Does the paper’s claim hold true for Indian equities? Not really.

The Long-only Trend Factor underperformed a naïve momentum strategy and its corresponding benchmark. The Long-short Trend factor returns was negative.

Even after “tuning” the look-back periods, the Trend Factor failed to beat momentum.

Constructing a portfolio of stocks using trend following seems to be a dead end. Our previous attempts at this — Dynamic Linear Model v1.0 and Dynamic Equity Trend-following — have yielded similar results as well.

Momentum beats Trend-Following.

Code and charts are on github.

Standard breakout strategy

The book Following the Trend: Diversified Managed Futures Trading, Andreas Clenow, describes a simple “breakout” strategy:

If today’s close is higher or equal to the highest close in the past 50 days, we buy tomorrow; if the close is below or equal to the lowest close for the past 50 days, we sell open tomorrow and go short. A similar logic is used to get out of positions, where a long trade is sold when the close reaches the lowest point in 25 days and a short trade is covered when the price makes a 25-day high.

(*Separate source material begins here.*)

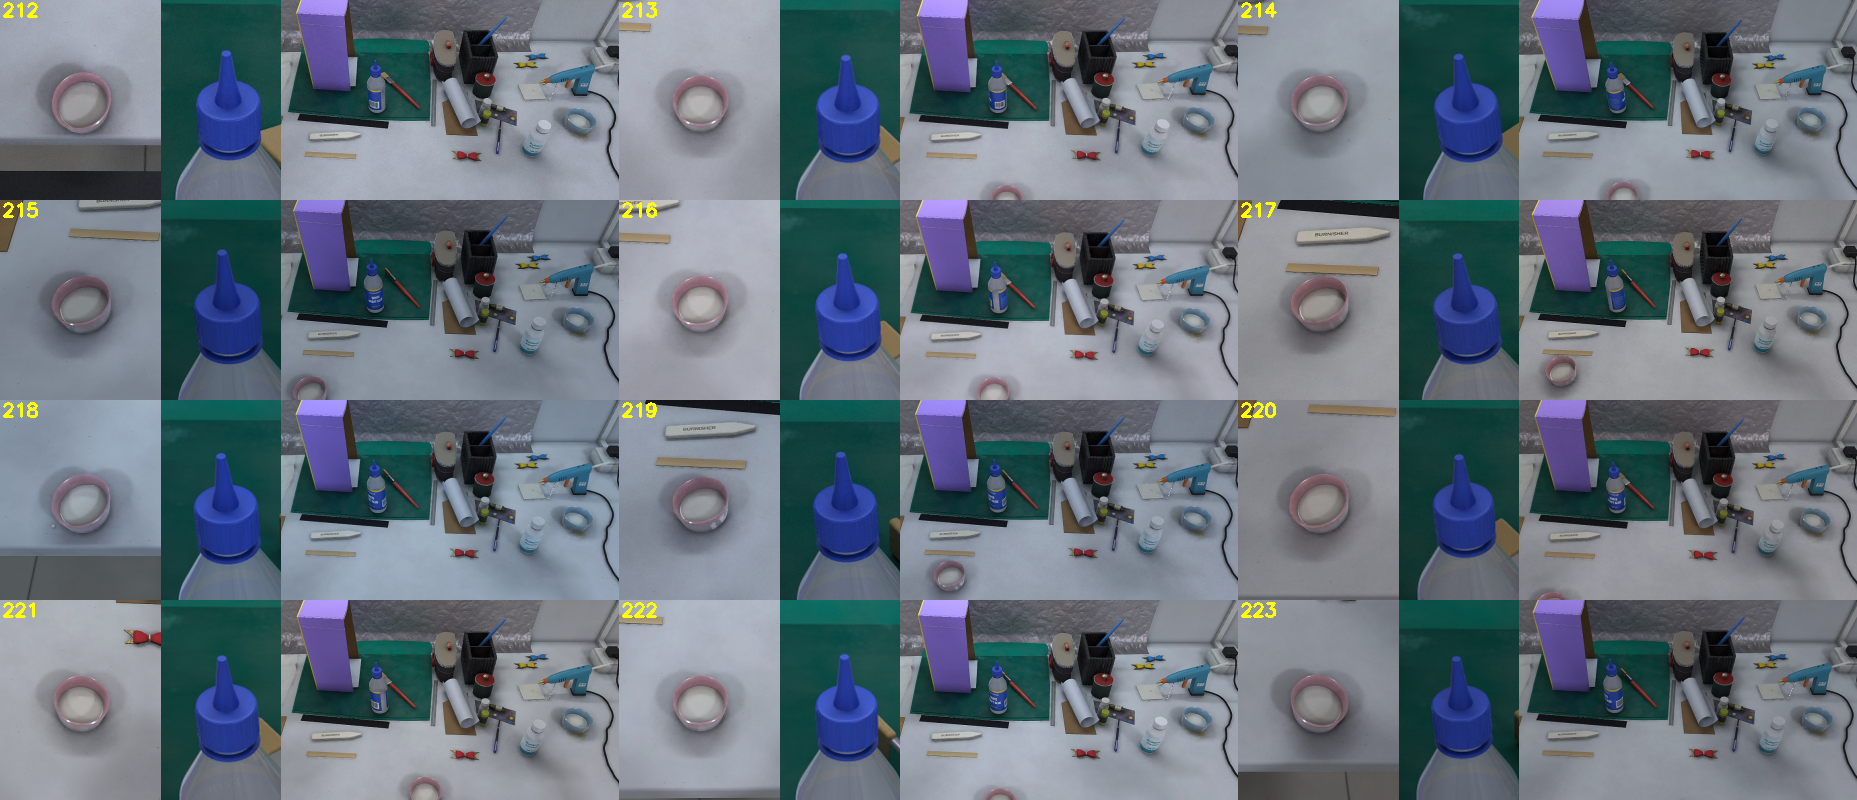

The book was published more than a decade ago and traders would’ve moved on from the basic strategy it described. However, we were curious if it ever worked at all on Indian indices. So, we ran a backtest.

Turns out, it never did.

Layering a trend filter seems to help a little.

While the strategy avoids some really steep drawdowns, the backtest doesn’t consider trading costs, taxes, etc.

While you could data-mine and get to a bunch of parameters that might work for “trading breakouts”, there is no reason why it should continue to work in the future.

Code and charts for other indices are on github.